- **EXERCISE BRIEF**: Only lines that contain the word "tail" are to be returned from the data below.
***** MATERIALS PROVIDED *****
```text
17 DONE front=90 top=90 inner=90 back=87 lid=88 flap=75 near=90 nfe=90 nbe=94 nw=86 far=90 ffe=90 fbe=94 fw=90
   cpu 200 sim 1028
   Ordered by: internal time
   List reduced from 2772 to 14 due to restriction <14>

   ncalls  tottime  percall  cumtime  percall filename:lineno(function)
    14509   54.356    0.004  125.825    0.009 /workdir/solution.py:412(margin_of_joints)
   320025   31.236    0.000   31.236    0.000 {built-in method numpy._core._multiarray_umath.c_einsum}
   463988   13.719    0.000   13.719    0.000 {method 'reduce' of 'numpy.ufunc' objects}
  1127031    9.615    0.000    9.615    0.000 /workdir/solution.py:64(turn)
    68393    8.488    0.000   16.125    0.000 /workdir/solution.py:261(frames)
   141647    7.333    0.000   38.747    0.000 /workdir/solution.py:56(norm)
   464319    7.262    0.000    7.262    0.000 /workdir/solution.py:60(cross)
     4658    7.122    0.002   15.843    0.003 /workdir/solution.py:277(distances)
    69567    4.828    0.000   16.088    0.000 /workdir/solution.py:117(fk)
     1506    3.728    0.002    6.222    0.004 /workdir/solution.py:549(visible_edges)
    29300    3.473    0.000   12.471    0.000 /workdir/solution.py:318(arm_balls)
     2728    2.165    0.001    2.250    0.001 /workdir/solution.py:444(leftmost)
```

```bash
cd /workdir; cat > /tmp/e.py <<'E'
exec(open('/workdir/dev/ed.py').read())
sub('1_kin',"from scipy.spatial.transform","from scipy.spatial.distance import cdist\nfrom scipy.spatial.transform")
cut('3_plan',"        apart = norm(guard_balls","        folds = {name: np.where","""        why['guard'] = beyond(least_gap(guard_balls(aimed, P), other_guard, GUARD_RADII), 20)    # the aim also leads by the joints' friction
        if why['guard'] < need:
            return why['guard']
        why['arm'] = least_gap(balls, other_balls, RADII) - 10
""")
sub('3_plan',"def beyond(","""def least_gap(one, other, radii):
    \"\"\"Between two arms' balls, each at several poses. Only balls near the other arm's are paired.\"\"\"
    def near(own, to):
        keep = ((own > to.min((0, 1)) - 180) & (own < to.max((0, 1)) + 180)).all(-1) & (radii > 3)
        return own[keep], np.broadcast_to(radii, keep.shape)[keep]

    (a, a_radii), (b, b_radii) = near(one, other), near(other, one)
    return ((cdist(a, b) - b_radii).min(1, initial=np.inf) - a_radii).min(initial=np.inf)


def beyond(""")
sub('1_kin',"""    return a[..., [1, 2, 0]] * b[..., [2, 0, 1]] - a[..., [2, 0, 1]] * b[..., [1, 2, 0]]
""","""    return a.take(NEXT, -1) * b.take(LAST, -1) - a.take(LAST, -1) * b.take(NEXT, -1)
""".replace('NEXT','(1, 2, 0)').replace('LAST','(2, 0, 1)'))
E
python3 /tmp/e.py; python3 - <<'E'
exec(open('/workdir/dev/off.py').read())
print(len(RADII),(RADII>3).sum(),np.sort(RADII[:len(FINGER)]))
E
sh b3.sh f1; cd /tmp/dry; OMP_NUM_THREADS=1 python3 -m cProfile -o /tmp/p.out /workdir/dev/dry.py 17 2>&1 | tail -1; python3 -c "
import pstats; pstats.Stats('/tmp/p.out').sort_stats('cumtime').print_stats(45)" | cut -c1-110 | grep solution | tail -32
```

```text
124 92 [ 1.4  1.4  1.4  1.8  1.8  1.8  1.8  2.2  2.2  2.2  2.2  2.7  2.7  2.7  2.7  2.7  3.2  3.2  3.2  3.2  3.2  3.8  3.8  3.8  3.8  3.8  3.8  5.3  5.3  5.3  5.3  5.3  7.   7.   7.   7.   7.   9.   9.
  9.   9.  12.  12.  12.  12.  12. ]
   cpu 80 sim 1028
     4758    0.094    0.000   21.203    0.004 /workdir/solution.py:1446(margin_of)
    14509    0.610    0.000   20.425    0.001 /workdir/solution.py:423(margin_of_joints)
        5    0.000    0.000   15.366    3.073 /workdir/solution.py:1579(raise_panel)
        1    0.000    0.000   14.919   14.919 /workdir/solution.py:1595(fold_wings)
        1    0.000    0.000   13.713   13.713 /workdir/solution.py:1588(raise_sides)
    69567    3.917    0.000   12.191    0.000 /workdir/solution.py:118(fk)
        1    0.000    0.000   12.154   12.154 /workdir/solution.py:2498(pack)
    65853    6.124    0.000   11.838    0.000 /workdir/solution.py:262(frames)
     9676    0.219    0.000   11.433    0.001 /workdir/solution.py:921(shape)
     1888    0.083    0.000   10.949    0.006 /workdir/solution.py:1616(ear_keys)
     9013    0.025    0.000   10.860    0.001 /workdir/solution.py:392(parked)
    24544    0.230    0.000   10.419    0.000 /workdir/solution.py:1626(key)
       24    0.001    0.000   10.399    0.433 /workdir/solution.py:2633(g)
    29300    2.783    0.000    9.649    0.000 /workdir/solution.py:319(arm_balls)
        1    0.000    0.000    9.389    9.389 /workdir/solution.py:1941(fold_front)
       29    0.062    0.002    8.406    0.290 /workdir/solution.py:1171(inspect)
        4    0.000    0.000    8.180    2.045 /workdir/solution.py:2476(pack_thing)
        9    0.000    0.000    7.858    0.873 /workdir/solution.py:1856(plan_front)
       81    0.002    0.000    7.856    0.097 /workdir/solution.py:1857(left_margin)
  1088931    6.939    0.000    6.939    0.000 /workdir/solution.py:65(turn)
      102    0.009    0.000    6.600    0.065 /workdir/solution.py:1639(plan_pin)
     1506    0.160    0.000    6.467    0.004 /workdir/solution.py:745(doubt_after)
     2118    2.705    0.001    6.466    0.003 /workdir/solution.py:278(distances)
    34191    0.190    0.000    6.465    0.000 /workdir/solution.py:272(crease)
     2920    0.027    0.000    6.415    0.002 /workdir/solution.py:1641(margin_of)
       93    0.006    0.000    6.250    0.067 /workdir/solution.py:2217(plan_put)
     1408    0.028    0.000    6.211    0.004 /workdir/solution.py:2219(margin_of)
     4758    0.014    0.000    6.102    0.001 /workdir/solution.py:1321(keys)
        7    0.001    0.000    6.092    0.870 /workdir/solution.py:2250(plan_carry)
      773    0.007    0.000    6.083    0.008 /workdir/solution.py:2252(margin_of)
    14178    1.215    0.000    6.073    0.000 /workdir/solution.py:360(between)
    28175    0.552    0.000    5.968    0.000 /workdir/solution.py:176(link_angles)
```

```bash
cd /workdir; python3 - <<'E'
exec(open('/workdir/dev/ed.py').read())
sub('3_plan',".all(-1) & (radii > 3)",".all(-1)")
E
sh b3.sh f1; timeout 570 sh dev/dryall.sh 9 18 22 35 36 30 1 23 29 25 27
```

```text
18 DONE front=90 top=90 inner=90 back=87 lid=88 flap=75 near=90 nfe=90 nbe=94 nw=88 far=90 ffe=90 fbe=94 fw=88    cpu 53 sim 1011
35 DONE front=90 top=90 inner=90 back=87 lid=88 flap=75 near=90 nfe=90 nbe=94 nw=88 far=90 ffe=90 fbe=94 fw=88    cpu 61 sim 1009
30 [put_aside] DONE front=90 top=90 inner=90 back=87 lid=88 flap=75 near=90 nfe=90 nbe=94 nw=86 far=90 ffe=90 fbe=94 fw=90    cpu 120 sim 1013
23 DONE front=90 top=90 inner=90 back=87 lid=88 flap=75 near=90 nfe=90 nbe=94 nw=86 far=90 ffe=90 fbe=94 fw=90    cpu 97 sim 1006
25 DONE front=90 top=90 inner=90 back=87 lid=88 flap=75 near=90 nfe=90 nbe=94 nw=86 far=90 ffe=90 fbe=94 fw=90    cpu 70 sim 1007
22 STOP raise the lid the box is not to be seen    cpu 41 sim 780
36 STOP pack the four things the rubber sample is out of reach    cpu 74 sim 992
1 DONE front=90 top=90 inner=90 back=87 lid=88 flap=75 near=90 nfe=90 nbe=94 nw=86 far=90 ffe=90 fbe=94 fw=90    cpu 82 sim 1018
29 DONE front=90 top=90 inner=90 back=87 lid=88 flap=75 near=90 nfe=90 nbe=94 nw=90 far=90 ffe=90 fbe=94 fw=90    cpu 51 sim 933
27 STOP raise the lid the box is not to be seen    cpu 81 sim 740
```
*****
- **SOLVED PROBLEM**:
sh b3.sh f1; cd /tmp/dry; OMP_NUM_THREADS=1 python3 -m cProfile -o /tmp/p.out /workdir/dev/dry.py 17 2>&1 | tail -1; python3 -c "
import pstats; pstats.Stats('/tmp/p.out').sort_stats('cumtime').print_stats(45)" | cut -c1-110 | grep solution | tail -32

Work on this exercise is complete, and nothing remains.